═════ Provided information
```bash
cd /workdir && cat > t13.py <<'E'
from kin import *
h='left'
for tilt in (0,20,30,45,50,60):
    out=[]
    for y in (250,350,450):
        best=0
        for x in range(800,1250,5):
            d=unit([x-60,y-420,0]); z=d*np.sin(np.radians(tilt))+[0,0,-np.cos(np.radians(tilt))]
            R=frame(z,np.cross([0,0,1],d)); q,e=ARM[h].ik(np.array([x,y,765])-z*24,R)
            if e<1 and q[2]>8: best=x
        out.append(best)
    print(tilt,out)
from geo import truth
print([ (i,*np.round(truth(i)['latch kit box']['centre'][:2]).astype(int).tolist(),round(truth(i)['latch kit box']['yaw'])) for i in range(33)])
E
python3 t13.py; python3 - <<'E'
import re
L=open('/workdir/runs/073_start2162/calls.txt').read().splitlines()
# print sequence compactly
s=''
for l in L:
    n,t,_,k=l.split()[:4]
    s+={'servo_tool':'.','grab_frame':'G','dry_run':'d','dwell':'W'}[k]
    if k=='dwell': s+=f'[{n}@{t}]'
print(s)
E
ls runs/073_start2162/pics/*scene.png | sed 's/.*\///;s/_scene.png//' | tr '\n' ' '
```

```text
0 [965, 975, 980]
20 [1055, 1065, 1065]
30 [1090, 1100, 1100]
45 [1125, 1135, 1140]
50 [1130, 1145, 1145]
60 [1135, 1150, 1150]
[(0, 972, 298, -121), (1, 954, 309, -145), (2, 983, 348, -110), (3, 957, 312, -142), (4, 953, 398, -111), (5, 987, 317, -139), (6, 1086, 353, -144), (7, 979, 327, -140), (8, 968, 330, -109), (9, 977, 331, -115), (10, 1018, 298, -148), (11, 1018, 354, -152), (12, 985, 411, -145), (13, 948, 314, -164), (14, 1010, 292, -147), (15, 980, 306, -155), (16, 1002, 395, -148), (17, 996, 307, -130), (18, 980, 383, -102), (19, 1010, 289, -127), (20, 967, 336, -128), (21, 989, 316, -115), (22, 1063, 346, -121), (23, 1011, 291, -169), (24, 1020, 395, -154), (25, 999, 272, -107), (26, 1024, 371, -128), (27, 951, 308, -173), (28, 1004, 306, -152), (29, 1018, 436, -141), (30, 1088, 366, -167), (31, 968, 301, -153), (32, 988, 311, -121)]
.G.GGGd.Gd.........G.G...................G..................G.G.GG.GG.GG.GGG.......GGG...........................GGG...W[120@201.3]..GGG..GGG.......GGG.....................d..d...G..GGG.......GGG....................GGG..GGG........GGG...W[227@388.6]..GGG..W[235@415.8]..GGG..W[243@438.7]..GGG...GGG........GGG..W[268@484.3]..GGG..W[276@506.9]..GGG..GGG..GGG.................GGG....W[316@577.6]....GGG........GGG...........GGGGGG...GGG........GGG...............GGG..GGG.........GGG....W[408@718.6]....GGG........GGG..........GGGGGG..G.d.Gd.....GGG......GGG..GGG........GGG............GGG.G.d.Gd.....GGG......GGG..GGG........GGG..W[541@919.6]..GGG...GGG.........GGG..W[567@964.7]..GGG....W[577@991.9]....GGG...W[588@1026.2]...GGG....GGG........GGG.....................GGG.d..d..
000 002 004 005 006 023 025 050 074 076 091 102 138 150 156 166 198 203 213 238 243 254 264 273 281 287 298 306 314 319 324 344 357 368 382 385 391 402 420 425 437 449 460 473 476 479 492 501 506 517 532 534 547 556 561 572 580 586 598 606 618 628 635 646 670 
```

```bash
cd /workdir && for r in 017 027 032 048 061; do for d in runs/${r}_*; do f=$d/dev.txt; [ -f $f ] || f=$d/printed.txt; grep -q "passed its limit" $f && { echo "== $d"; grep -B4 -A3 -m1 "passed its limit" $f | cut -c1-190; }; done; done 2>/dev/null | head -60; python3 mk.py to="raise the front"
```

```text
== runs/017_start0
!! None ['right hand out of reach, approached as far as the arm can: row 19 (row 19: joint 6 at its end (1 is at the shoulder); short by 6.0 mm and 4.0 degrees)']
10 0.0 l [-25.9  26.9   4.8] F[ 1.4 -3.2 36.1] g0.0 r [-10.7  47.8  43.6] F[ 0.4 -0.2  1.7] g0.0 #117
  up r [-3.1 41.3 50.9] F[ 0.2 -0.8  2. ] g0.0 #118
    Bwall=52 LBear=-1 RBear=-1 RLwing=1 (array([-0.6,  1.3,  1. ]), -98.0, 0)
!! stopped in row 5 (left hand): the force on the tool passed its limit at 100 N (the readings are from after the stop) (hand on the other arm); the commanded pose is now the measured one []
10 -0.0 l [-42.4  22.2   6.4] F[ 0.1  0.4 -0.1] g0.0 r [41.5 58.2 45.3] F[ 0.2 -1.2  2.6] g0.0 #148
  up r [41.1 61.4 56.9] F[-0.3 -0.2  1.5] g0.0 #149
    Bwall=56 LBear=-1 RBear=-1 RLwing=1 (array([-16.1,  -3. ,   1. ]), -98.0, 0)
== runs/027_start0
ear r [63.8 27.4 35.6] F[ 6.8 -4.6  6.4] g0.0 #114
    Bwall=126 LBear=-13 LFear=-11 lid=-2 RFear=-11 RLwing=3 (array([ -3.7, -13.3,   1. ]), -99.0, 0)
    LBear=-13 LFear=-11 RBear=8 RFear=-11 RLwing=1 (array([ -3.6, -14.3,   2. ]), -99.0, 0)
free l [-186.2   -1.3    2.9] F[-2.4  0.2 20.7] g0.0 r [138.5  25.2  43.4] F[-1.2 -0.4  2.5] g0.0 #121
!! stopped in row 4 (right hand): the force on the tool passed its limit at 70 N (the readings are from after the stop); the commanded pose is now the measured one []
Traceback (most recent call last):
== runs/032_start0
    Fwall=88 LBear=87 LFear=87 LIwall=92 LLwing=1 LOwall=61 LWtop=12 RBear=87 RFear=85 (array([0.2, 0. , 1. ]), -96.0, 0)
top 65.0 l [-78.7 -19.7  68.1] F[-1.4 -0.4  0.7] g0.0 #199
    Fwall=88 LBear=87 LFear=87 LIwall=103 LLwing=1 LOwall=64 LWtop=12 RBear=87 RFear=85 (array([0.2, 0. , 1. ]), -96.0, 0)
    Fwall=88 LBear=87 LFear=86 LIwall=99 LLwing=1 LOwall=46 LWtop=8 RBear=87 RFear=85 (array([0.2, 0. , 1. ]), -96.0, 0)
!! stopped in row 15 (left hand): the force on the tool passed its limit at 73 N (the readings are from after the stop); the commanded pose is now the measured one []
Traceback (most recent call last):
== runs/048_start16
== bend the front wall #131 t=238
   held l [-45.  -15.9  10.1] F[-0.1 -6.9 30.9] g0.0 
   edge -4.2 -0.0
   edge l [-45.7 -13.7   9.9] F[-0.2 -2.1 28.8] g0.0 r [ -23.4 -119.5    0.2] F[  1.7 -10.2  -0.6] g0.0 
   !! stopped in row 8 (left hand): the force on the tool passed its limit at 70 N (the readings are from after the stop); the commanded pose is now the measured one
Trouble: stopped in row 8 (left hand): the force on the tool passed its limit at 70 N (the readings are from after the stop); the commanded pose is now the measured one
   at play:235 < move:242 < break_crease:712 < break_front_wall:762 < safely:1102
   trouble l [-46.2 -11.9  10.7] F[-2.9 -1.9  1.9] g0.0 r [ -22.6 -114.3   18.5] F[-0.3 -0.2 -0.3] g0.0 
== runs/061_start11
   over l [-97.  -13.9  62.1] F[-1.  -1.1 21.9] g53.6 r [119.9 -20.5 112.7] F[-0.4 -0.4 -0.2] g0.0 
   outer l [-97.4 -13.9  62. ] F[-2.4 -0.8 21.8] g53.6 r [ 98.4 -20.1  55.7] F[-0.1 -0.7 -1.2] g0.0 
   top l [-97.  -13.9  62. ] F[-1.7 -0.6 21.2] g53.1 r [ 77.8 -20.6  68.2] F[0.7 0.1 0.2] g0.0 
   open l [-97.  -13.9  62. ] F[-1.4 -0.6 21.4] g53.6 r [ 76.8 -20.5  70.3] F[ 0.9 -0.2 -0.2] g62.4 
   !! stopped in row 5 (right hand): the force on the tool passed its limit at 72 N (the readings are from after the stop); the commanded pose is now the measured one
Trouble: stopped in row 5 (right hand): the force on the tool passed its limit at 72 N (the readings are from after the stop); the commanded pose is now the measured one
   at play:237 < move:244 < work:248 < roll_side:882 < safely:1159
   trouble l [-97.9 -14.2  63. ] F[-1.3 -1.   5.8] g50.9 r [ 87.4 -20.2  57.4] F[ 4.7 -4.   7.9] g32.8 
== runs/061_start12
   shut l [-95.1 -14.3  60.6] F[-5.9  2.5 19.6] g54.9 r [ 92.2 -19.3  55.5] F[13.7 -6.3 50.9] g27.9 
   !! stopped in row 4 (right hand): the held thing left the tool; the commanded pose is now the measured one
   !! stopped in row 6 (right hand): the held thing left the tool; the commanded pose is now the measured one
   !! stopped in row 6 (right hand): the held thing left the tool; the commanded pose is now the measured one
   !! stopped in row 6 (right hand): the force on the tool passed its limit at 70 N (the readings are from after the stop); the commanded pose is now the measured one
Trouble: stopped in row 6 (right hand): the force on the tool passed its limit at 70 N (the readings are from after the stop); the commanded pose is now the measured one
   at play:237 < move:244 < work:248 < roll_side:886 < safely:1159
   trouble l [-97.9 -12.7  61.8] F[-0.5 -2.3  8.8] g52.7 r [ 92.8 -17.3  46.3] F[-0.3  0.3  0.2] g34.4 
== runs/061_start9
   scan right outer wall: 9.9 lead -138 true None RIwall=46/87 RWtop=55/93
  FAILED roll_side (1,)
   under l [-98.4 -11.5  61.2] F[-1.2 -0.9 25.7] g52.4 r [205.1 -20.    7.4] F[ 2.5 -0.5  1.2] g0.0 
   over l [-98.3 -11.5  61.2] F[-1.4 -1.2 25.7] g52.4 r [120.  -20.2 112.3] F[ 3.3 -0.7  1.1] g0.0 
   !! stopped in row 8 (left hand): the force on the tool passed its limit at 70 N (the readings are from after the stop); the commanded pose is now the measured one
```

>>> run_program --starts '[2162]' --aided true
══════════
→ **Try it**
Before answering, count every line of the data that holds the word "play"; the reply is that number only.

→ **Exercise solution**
3